I lay in bed some nights and cry out to God in prayer that he blesses me with the strength to overcome. The perseverance to push forward and find forgiveness in my heart. I pray for my mother that she comes back stronger, and that she fights the demons inside of her. I try to help her in any way possible, but I am not one to help someone that does not help themselves.

To others that are in the same boat as me, just know everything will be alright. God has a way of working everything out for the best. With what I’ve been through, it has made me a stronger person mentally and I believe that it will make you a stronger person as well.

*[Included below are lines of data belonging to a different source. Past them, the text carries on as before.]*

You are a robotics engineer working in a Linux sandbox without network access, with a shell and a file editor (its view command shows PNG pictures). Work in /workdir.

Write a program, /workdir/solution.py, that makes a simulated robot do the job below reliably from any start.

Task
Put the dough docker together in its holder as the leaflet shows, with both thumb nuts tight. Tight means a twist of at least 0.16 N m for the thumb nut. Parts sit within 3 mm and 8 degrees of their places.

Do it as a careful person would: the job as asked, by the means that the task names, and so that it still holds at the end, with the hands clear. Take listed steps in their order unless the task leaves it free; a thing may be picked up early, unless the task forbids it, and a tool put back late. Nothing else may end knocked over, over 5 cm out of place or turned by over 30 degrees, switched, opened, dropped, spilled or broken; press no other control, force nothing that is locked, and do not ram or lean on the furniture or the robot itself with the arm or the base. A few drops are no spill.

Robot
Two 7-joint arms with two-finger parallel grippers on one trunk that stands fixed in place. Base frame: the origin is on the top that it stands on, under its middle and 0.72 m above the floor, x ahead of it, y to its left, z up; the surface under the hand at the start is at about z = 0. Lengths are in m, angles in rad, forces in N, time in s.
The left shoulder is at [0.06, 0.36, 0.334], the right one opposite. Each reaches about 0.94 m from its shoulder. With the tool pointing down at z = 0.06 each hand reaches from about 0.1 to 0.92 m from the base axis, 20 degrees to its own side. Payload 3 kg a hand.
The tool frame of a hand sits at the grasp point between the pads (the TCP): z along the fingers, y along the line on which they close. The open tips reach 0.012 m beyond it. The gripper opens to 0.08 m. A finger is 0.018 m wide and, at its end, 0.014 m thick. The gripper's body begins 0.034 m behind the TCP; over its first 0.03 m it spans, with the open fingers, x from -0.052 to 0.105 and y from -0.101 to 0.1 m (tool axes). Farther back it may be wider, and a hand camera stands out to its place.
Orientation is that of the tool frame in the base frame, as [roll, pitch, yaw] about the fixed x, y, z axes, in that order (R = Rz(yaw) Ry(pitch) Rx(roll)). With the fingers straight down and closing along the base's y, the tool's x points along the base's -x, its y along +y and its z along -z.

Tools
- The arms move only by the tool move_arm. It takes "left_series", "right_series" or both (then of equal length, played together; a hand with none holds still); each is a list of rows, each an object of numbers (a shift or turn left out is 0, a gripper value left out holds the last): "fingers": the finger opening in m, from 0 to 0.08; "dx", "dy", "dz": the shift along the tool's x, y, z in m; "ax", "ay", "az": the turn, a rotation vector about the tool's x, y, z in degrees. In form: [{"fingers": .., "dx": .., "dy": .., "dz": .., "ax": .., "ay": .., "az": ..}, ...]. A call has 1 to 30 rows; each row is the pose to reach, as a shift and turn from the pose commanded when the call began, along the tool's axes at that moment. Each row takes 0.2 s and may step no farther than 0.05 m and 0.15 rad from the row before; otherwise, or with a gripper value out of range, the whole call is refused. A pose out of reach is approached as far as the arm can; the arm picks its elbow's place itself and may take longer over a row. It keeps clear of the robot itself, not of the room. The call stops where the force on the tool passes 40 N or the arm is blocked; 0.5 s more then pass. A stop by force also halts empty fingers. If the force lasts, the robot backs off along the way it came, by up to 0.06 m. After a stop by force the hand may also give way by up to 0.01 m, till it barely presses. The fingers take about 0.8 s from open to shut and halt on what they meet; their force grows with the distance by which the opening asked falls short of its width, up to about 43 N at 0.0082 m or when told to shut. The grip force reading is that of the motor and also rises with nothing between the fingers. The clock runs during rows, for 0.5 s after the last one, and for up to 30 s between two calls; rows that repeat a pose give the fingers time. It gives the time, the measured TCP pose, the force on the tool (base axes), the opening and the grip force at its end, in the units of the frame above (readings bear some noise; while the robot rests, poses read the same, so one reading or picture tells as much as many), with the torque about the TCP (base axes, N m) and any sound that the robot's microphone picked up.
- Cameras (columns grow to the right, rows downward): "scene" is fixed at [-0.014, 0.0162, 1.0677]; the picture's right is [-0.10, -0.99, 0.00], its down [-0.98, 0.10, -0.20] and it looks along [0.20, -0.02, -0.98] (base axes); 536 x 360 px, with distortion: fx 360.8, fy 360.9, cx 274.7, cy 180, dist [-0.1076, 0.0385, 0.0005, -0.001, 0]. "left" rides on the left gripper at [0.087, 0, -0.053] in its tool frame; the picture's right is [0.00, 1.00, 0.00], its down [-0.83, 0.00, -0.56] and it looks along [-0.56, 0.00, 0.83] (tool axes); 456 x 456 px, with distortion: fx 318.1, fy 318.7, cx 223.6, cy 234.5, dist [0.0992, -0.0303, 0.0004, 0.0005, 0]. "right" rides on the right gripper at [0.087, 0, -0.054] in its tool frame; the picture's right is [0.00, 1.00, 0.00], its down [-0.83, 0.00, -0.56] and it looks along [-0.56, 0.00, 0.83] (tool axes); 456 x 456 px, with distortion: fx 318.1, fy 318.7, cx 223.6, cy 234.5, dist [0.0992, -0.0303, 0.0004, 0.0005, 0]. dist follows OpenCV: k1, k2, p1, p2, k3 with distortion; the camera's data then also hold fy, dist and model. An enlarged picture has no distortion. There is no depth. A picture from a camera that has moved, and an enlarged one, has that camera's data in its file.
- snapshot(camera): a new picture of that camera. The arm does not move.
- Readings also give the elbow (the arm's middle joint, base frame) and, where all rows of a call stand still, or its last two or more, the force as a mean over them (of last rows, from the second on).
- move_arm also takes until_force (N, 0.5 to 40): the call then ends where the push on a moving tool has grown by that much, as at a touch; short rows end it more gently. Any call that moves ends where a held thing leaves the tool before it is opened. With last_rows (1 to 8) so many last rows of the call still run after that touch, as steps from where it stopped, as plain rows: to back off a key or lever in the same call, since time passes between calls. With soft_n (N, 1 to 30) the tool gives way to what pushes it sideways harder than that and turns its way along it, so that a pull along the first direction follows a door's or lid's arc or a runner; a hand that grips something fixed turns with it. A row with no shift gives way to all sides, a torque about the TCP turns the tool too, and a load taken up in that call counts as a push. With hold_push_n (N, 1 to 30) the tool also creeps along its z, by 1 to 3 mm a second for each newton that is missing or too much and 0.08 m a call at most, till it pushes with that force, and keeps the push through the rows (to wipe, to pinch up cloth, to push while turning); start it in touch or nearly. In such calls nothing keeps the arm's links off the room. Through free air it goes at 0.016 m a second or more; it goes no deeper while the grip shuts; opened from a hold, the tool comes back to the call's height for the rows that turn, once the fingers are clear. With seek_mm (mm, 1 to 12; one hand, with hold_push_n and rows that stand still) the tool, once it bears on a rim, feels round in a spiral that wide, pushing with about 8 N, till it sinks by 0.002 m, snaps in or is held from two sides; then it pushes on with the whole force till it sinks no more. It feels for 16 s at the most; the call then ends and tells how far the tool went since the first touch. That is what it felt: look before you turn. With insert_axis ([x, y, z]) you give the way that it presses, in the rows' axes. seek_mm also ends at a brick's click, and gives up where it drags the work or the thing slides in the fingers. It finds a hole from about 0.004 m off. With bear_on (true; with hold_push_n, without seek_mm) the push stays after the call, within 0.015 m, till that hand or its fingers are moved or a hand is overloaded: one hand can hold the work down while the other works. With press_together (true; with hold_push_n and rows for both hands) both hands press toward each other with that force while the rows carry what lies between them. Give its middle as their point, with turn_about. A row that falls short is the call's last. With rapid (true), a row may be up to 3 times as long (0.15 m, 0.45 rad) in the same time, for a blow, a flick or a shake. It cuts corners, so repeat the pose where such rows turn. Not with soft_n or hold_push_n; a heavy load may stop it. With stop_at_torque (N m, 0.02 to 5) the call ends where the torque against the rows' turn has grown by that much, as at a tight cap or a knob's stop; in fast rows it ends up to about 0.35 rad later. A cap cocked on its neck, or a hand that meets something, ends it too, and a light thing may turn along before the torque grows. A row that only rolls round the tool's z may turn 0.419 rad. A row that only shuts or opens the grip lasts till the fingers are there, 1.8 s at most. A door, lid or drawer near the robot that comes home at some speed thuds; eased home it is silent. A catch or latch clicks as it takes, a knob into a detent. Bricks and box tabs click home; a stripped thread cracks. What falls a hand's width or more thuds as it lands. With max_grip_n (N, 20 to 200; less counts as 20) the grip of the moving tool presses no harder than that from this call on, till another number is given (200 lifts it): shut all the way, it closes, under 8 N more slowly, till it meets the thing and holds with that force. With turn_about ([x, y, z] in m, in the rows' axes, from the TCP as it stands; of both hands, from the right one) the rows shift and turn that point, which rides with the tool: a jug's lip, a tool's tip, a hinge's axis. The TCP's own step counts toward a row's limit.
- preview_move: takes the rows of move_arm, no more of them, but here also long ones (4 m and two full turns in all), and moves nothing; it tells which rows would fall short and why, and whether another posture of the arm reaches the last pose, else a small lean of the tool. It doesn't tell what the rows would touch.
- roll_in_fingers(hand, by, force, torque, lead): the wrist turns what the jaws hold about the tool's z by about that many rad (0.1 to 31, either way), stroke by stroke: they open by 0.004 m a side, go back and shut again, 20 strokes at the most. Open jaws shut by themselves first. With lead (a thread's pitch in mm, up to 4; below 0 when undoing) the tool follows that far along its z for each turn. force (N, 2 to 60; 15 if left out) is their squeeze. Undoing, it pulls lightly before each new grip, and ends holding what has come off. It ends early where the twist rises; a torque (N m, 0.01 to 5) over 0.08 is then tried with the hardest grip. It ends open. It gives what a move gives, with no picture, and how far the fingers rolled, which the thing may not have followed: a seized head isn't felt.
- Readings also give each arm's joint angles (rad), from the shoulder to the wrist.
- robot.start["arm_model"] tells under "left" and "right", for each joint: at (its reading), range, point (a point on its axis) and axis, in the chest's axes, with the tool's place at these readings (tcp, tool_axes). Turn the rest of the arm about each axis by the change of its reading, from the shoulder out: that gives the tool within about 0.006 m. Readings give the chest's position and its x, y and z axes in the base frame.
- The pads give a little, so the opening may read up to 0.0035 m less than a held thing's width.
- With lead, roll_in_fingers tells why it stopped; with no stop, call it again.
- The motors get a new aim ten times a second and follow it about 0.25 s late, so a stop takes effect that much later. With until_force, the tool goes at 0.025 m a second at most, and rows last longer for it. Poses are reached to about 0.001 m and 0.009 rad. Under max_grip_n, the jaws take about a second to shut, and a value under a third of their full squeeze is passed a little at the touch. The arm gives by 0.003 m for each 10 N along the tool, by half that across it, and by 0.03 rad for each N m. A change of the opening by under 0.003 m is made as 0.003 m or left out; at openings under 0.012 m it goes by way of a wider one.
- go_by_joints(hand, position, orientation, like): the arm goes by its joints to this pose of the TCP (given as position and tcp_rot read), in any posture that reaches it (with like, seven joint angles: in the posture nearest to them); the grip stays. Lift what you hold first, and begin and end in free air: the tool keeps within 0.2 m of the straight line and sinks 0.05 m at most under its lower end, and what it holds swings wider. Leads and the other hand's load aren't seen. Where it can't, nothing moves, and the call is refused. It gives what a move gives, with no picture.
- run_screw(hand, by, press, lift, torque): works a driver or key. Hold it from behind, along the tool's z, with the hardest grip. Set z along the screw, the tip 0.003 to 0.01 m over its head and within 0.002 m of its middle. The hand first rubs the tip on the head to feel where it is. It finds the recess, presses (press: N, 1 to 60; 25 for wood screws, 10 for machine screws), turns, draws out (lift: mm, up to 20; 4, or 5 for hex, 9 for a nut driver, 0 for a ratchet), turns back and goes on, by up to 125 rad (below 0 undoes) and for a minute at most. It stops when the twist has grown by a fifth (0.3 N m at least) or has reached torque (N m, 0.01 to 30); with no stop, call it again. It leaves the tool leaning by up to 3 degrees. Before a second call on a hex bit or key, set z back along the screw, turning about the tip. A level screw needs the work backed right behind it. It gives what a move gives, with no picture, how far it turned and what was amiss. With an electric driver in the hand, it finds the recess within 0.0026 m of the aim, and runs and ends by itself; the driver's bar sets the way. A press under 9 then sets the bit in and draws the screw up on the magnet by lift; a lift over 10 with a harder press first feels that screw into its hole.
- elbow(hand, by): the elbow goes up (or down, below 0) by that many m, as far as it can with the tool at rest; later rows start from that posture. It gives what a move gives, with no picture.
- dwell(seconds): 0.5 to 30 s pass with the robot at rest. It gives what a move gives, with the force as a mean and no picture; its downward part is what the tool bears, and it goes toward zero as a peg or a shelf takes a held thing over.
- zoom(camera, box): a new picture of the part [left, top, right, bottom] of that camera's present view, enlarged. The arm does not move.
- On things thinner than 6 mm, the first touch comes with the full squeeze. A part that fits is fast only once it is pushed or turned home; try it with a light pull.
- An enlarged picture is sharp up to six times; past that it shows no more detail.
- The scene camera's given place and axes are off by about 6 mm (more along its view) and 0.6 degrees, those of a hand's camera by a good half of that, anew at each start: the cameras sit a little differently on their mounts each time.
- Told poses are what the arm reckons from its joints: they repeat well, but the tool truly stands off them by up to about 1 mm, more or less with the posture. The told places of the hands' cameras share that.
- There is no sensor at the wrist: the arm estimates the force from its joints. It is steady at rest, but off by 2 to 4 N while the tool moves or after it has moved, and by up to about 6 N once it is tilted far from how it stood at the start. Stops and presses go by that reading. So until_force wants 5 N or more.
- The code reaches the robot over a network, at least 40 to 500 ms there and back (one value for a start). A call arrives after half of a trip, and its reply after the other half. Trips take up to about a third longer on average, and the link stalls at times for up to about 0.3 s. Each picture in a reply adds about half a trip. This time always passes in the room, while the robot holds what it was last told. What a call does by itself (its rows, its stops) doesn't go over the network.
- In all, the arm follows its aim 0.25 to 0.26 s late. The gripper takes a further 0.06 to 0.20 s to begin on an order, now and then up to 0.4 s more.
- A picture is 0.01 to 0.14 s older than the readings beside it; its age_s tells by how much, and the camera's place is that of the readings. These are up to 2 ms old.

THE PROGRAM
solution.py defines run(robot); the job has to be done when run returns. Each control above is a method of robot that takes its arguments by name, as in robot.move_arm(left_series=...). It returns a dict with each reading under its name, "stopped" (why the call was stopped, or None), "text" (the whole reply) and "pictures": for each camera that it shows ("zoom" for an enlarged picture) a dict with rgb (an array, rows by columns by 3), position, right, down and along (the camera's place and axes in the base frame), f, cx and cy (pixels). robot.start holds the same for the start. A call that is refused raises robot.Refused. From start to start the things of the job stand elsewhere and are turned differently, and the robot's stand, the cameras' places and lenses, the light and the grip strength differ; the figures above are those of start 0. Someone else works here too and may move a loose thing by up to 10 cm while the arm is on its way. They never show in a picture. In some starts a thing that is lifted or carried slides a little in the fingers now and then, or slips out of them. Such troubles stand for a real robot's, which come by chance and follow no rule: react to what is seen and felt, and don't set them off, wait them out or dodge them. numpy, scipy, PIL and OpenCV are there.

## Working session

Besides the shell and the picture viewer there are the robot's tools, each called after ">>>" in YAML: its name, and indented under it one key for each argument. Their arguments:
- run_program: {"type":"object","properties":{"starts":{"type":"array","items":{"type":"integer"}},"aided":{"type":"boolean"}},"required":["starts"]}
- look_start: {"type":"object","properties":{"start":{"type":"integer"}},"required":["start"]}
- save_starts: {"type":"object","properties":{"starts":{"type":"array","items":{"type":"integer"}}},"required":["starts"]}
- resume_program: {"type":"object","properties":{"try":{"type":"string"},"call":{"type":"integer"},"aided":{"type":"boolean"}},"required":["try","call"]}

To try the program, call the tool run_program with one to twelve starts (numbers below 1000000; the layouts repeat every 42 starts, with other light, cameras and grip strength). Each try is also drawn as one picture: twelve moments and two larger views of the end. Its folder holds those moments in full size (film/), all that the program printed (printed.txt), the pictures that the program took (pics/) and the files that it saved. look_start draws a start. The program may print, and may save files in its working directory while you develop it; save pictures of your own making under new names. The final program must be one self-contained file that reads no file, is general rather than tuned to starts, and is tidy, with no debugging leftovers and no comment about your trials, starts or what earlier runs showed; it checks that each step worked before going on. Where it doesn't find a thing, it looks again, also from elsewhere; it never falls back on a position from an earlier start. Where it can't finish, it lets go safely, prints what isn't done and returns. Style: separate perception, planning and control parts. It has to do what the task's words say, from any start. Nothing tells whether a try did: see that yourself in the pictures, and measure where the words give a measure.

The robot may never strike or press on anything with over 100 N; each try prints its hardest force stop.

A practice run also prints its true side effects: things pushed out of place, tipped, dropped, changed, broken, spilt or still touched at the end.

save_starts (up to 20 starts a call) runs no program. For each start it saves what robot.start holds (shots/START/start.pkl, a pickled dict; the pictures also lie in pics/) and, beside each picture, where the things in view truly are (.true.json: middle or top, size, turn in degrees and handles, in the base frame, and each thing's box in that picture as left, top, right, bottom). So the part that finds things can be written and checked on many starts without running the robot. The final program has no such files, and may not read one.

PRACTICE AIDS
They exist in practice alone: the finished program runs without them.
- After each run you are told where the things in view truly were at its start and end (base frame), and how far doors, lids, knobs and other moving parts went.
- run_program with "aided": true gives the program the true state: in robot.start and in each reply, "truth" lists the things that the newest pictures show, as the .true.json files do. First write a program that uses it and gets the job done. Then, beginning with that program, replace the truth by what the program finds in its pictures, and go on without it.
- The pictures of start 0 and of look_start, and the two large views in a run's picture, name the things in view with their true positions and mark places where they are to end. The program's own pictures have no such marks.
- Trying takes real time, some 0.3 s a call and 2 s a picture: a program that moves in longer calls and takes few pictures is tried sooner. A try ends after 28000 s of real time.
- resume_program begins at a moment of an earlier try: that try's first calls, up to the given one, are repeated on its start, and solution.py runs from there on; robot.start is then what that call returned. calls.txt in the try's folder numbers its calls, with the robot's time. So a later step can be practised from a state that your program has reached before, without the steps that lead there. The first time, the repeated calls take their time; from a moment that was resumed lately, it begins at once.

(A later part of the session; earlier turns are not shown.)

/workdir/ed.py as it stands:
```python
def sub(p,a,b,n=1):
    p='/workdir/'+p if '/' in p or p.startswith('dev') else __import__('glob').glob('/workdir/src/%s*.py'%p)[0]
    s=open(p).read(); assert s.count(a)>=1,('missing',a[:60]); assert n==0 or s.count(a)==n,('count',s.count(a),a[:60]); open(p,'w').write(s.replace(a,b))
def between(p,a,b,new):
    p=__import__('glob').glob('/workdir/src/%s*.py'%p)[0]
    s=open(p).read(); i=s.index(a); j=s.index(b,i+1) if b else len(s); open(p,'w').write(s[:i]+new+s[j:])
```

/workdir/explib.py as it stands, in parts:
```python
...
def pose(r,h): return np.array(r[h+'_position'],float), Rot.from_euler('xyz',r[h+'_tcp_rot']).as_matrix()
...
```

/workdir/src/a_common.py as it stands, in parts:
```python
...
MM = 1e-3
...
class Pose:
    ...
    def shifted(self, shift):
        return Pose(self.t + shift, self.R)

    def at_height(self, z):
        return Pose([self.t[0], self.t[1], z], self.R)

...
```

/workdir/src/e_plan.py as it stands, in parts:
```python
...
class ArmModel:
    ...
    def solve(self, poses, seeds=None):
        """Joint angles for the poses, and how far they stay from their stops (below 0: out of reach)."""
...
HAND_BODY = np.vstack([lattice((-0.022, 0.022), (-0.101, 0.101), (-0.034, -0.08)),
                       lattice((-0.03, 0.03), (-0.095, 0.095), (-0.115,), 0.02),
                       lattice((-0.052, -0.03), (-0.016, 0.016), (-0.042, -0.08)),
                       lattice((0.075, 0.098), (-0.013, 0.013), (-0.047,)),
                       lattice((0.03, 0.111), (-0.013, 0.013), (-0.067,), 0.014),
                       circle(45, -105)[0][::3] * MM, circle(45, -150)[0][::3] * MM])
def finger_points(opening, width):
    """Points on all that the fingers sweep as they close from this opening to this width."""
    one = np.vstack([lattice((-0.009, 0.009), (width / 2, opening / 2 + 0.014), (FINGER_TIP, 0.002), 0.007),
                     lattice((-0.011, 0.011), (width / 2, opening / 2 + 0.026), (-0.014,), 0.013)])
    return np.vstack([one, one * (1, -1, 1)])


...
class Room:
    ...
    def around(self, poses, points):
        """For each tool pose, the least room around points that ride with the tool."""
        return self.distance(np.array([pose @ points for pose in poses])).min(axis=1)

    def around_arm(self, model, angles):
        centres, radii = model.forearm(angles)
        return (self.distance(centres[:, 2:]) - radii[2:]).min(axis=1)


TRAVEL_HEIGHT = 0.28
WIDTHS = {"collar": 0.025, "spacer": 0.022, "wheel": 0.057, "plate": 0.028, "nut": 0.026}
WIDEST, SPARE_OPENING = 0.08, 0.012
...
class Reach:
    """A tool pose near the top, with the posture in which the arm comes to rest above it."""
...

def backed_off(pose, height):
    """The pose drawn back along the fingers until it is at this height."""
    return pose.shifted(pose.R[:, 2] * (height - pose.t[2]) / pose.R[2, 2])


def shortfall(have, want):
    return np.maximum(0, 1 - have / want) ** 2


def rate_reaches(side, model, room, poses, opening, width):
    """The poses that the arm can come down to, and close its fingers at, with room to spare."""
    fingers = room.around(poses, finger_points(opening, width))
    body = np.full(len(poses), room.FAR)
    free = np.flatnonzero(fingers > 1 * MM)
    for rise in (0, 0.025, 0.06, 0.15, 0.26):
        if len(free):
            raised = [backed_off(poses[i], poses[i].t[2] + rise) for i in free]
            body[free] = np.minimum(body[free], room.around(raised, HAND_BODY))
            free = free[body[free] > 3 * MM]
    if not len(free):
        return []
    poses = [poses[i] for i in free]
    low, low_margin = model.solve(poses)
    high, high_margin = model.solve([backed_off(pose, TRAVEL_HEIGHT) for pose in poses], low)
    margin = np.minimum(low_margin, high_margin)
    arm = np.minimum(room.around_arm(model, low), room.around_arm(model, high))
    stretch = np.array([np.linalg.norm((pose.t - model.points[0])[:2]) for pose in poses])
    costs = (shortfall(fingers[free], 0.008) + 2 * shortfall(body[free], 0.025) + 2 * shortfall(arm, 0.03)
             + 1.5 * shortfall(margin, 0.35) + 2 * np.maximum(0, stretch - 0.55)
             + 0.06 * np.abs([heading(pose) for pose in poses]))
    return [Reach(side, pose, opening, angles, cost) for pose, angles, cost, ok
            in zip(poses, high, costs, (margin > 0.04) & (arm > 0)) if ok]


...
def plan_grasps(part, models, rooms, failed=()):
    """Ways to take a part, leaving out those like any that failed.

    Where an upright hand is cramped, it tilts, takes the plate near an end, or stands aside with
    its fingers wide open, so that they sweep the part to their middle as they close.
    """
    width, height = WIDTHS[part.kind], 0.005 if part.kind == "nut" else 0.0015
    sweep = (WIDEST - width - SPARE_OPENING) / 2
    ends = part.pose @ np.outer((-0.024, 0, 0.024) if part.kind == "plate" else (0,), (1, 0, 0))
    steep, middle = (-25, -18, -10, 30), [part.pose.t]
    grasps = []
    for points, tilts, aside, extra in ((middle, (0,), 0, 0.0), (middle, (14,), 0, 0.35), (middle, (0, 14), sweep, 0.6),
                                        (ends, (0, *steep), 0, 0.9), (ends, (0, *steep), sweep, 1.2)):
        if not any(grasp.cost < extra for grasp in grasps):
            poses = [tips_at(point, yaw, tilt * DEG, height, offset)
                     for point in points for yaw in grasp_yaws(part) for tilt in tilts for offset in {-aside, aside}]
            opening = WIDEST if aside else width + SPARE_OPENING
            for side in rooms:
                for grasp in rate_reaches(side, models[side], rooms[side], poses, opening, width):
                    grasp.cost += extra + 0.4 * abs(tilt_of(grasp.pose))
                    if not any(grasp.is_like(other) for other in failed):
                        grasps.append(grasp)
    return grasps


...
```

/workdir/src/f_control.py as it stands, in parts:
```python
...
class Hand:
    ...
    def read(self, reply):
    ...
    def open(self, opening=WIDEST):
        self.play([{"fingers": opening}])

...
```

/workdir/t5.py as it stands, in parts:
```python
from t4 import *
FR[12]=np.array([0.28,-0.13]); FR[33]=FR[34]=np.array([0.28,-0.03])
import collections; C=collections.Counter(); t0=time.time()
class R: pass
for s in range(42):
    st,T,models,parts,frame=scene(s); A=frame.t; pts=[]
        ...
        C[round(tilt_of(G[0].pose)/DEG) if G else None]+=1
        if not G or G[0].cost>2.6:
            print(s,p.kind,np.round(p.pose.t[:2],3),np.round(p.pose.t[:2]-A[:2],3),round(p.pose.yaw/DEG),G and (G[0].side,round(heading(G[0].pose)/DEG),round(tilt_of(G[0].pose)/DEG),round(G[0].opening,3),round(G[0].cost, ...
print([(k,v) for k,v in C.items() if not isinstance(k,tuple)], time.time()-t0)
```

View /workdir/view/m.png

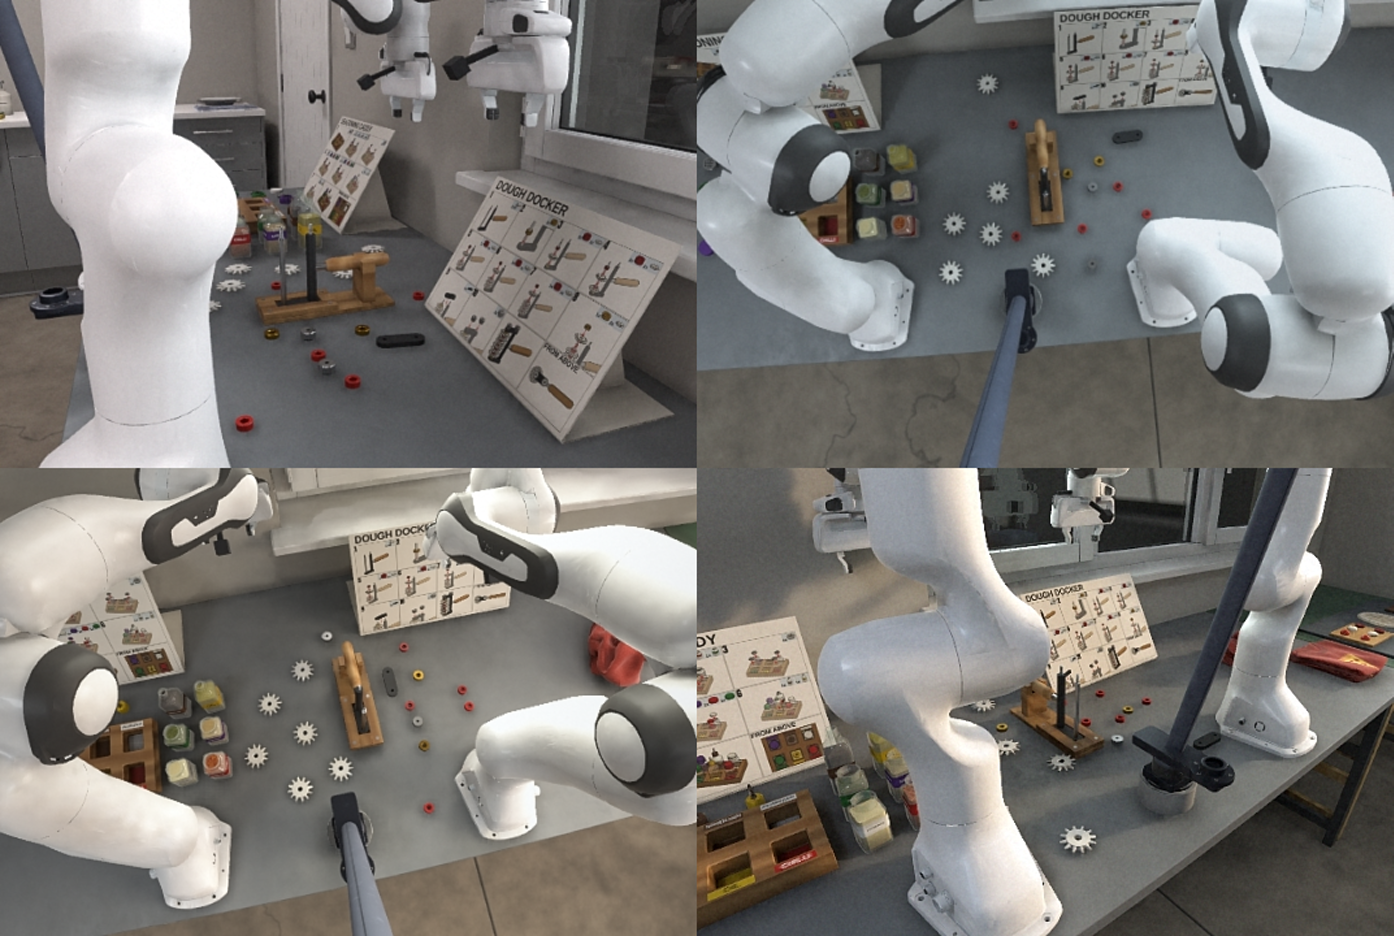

Some advice that I would give others in my position:

1. Open up about your feelings and don’t keep them “bottled up”. I kept my feelings bottled for so many years that I would have random outbreaks of my emotions towards people that did not deserve it.

2. Figure out why the person is addicted to their drug. It will give you a lot of peace and understanding of why they do what they do.

3. You only get one set of parents, so love them unconditionally.

4. I know it is mentally draining, so find your happy place. Something you can do to keep your mind off of it.

To my mom, I love you unconditionally. You raised me into who I am today, and I cannot thank you enough. I pray that whatever pain you are feeling that you find peace in it all and come back stronger than ever. I want my best friend back because I need you more than ever at this time in my life. I love you.